これが何を意味するか。すなわち、男性には男性の生殖機能が、女性には女性の生殖機能が初めから備えられていて、男には出産機能はなく、また体細胞分裂で子孫を増やすようには初めから作られていない事を表している。

ではなぜこのような無理のある設定にしたのだろうか。

 

カナン地方にヤハウェ一神教が広まった時期は遺跡から発掘した物品を調査した

ところ、紀元前約1200年頃と推測されている。これはカナン地方が青銅器時代

から鉄器時代に変わる頃であり、この頃、それまでこの地方は多神教であり、中でも

アシェラという人気のある女神がいたが、ヤハウェ信仰は、アシェラから神格を奪い、これをヤハウェの属性の一つとして取り込み、この女神を単なる柱で作られた偶像とする事で、母神信仰廃絶とヤハウェ一神教への改宗を浸透させようとしたのではないかと言われている。

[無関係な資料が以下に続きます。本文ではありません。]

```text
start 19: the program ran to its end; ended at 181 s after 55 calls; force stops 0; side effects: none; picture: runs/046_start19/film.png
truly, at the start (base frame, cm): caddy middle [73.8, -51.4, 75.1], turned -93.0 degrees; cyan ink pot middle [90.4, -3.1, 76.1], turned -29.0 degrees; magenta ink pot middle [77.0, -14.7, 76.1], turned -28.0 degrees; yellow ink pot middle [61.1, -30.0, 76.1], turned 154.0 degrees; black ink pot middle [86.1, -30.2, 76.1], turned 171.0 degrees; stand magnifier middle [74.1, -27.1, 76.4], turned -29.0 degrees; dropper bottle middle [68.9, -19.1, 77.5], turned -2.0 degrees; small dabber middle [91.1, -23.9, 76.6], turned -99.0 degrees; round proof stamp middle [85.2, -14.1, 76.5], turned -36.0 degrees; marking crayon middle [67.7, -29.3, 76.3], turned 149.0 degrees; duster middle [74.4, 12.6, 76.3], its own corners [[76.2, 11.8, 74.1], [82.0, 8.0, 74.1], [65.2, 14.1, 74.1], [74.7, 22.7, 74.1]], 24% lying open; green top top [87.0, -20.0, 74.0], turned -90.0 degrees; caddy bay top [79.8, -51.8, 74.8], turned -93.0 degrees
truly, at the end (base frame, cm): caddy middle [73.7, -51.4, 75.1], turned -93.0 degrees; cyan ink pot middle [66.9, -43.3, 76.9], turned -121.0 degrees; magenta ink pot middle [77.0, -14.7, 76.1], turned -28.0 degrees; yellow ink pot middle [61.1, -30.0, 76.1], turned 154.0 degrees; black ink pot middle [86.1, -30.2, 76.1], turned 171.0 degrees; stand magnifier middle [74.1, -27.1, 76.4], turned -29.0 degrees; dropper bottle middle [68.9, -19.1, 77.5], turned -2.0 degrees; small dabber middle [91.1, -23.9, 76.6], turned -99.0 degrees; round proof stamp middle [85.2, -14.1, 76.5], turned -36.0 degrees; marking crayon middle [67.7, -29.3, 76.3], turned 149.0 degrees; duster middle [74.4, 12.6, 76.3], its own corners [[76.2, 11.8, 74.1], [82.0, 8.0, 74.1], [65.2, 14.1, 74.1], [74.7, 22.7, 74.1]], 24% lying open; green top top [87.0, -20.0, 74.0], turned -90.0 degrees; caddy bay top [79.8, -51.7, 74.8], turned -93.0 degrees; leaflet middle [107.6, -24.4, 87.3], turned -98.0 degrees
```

*「図説聖書考古学旧約篇 著者杉本智俊」はヤハウェ一神教の成立時期についてより解りやすく解説している。

 

人は神の像に作られ、女は独立した存在ではなく男の肋骨から作られたと、女は男に属するものである事を強調する聖句から、ヤハウェ神崇拝において、ヤハウェがアシェラという女神を吸収し、属性を奪い、女神の痕跡を消し去ろうとした思想背景を読み取る事も可能である。

 

本来、肋骨から女が採られたと訳されている聖句は、命ある母としての女性と訳されるべきだったという意見もある。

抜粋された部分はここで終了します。